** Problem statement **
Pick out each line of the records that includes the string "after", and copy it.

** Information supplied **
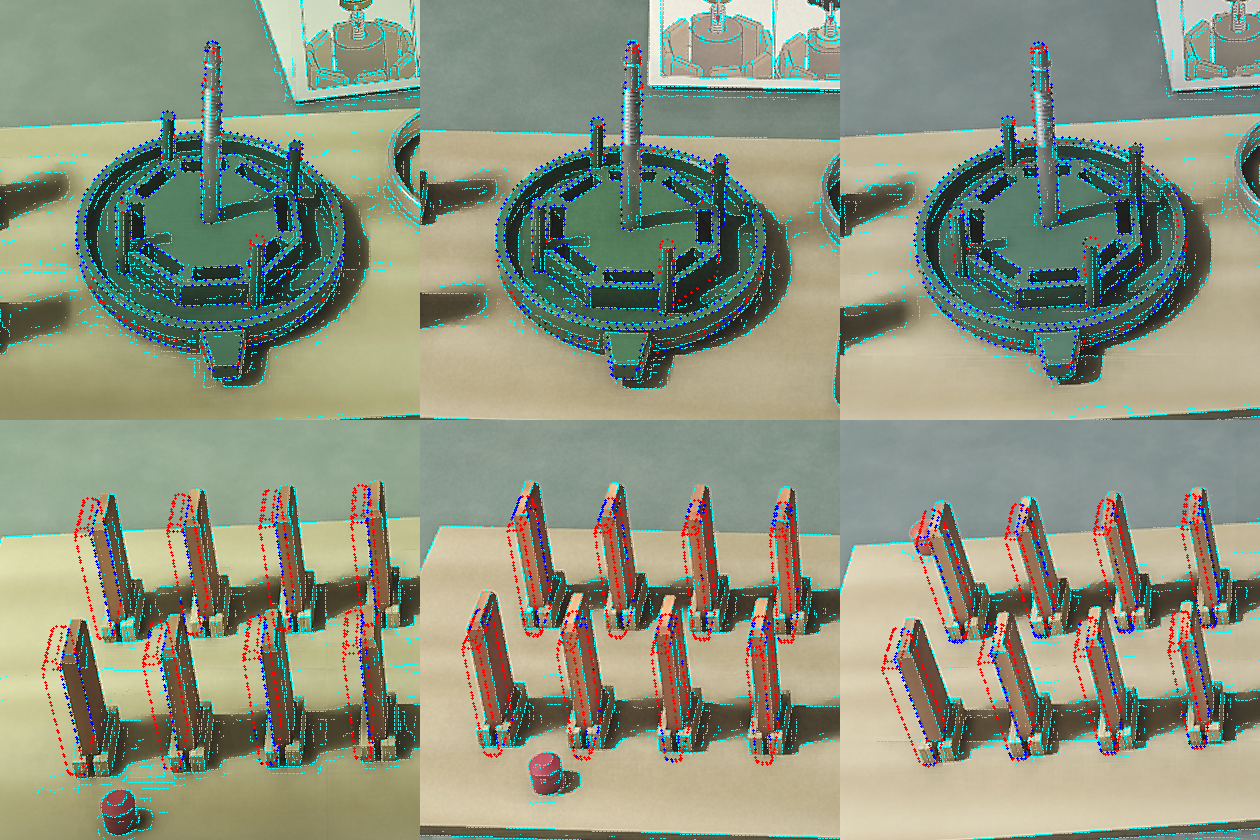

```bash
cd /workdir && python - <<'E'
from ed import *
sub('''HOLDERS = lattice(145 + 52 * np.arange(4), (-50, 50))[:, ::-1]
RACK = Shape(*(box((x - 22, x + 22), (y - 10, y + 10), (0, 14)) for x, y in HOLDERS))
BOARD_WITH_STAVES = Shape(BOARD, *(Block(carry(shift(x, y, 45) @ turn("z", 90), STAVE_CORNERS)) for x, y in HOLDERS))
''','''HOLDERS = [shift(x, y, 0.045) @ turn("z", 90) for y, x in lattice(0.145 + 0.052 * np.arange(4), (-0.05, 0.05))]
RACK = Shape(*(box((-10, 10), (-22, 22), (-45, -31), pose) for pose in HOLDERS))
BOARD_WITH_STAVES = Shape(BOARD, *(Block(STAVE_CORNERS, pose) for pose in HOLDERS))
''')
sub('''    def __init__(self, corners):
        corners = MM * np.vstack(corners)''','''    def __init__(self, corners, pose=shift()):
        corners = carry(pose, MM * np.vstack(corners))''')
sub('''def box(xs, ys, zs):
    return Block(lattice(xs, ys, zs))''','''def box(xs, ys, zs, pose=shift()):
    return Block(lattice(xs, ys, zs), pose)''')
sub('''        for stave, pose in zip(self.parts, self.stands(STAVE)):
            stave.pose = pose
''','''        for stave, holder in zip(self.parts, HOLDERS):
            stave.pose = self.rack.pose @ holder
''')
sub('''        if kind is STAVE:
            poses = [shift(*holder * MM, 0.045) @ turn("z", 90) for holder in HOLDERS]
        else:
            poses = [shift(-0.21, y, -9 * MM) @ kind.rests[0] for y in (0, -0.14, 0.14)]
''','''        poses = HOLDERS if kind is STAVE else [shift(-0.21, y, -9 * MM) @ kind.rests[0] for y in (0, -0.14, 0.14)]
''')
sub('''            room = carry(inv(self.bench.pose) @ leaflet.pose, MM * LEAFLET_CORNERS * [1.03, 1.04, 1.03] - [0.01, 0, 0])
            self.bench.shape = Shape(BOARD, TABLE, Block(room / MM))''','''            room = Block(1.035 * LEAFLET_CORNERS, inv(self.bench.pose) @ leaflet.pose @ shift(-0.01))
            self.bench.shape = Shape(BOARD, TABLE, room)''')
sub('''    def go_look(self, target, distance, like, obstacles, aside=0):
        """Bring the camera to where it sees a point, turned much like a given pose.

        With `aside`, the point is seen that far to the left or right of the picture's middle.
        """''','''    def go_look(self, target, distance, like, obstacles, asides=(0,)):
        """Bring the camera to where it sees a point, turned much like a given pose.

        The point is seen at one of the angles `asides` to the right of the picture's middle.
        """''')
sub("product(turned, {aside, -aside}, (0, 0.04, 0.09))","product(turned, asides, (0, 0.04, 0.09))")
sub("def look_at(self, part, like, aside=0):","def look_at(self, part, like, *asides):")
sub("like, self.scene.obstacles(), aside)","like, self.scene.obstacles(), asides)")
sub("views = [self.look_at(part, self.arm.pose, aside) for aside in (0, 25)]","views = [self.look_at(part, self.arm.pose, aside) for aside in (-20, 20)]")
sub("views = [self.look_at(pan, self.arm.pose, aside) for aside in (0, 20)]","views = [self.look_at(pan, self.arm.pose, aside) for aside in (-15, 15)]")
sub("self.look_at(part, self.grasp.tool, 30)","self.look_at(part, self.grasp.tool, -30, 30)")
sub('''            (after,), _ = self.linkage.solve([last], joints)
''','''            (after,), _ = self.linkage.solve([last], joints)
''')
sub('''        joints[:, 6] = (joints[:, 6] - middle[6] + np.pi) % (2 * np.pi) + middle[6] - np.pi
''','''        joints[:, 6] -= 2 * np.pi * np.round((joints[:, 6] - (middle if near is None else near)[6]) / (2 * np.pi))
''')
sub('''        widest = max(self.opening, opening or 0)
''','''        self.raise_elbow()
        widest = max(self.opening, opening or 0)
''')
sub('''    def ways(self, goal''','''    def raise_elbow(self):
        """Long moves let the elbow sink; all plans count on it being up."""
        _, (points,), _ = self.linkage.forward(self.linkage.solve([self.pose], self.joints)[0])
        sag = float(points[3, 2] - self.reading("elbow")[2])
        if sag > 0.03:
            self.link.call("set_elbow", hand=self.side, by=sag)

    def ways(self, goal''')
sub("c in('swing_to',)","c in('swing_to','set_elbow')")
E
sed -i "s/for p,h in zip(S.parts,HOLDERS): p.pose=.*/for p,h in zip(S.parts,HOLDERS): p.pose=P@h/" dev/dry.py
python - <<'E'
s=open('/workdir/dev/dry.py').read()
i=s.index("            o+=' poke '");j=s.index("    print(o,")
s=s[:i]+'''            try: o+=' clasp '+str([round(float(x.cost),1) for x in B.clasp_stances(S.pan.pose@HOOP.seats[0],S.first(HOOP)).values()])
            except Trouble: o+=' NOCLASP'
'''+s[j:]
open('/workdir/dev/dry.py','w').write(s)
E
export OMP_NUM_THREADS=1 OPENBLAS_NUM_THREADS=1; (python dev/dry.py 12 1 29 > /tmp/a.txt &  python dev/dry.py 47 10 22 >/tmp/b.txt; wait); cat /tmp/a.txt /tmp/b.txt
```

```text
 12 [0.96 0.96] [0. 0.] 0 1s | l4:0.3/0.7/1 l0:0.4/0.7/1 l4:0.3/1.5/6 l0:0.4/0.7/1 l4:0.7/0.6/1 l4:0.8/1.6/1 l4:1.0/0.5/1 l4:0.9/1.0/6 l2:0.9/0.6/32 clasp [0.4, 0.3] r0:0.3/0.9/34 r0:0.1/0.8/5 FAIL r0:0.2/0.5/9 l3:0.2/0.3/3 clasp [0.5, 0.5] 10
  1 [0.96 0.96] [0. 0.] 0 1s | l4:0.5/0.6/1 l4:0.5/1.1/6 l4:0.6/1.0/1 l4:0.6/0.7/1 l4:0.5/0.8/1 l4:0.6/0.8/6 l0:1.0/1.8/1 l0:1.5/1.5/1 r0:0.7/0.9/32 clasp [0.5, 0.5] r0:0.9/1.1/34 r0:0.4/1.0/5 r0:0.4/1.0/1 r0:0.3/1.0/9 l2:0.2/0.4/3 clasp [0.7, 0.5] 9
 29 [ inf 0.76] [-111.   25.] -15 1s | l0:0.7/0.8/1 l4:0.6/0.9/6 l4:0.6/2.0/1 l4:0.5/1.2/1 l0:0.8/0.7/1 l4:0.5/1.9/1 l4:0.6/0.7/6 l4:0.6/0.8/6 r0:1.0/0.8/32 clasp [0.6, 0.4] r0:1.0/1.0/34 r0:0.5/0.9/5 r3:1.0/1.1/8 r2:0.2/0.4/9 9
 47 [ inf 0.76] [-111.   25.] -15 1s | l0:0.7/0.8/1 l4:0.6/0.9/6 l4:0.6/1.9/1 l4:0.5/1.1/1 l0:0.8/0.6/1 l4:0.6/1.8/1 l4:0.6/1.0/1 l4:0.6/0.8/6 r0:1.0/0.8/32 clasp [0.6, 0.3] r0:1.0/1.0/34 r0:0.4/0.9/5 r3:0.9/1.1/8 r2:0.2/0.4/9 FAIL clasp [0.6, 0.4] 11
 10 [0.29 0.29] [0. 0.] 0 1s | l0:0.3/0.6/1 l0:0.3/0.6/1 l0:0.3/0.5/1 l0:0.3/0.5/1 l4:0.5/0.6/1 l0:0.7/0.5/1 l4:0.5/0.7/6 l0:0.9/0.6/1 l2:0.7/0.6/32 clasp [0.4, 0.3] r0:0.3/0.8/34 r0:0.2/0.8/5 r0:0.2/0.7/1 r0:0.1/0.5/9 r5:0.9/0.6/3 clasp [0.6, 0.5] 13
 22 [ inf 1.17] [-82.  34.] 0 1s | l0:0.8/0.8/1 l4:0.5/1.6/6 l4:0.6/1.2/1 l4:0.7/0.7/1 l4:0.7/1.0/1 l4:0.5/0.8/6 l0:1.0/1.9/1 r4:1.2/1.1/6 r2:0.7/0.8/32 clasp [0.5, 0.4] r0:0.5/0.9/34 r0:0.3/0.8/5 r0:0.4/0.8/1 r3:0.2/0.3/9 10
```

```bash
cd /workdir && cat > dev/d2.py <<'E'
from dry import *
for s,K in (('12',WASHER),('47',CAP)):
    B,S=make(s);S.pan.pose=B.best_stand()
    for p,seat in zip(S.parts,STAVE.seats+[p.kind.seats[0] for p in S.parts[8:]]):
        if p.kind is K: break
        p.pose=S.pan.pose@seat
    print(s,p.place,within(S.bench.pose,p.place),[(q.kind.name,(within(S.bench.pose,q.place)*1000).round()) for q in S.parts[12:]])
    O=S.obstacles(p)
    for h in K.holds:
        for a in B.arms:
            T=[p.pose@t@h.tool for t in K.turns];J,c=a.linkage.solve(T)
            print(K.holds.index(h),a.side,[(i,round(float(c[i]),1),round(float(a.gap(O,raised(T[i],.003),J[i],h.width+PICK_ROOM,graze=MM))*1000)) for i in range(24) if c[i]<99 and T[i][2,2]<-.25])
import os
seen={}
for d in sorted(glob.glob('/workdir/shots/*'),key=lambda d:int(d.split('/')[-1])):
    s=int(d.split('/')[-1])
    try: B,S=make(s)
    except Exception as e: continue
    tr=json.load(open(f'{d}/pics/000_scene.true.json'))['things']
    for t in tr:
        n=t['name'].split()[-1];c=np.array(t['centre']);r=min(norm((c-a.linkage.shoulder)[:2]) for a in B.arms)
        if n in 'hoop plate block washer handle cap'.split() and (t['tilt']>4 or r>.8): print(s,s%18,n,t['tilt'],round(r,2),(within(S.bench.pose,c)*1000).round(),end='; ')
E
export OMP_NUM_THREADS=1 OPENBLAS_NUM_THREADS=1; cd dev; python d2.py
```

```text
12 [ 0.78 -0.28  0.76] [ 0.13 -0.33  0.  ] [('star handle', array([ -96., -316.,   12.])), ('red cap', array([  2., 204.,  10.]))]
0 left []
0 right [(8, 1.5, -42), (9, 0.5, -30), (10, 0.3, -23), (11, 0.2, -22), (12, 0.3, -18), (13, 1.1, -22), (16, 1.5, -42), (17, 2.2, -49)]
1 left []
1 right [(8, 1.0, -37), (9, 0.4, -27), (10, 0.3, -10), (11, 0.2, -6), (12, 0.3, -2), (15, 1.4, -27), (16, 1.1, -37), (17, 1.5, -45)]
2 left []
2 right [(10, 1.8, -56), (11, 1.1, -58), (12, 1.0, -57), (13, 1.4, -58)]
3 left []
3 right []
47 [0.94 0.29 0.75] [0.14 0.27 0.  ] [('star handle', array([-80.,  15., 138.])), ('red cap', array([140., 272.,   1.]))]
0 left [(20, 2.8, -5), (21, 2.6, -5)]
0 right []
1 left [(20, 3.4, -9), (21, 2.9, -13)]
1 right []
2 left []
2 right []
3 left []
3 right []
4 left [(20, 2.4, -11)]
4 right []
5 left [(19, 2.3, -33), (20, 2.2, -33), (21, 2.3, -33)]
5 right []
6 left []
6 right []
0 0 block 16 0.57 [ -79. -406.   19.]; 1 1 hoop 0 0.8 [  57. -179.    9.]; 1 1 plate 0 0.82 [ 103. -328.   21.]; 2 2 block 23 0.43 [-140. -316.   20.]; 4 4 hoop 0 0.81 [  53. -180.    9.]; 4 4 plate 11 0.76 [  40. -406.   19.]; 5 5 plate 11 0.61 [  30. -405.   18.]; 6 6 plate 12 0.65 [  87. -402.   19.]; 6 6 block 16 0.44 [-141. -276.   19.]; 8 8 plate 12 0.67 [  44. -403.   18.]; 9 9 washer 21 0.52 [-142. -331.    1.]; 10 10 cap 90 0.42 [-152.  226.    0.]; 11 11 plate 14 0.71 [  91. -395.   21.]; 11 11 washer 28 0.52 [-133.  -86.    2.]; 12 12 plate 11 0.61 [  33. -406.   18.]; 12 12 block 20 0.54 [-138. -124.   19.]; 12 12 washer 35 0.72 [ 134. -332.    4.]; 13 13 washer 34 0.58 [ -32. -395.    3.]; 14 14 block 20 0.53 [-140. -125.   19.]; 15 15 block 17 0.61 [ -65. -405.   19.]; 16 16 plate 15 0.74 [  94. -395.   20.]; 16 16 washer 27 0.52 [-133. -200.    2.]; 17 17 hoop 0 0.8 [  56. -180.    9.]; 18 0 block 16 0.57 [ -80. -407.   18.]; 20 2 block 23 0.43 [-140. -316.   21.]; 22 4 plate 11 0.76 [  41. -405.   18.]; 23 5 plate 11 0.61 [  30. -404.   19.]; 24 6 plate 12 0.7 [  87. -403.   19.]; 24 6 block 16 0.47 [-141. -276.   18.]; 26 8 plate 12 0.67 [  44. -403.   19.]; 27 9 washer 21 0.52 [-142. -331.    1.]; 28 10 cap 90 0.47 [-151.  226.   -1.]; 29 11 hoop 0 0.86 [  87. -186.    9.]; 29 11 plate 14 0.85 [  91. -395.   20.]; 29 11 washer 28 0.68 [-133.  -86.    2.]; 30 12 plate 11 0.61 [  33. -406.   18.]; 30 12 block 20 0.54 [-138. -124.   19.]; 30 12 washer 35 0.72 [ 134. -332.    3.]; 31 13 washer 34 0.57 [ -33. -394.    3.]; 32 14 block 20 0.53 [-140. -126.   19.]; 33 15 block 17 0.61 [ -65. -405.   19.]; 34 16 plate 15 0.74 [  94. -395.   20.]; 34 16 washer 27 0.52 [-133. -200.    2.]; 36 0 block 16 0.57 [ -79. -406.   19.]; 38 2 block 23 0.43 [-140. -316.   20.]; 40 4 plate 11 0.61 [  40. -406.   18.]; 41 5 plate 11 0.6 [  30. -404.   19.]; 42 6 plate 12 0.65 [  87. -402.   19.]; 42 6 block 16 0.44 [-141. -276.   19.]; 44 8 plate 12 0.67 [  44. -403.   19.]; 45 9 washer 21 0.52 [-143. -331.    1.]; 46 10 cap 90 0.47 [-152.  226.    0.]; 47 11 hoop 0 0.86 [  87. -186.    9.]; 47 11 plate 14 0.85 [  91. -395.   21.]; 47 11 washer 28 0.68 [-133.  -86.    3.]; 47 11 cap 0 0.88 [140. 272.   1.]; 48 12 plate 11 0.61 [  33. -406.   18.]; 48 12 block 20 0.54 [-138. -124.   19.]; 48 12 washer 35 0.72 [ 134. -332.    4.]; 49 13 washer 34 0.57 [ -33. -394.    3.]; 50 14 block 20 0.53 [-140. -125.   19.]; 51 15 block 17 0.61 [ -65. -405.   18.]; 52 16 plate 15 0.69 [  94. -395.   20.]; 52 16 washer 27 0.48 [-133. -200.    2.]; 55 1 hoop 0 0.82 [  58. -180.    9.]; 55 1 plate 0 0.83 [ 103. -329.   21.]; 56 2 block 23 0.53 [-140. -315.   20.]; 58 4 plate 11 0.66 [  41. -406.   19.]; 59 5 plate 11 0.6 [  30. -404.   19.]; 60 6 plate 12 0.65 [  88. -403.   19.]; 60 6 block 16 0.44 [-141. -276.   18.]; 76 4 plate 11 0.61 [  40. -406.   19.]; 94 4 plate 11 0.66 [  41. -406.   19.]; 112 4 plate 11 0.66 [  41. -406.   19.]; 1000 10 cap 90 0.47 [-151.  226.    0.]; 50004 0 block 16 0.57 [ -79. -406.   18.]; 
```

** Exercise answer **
sub('''            (after,), _ = self.linkage.solve([last], joints)
''','''            (after,), _ = self.linkage.solve([last], joints)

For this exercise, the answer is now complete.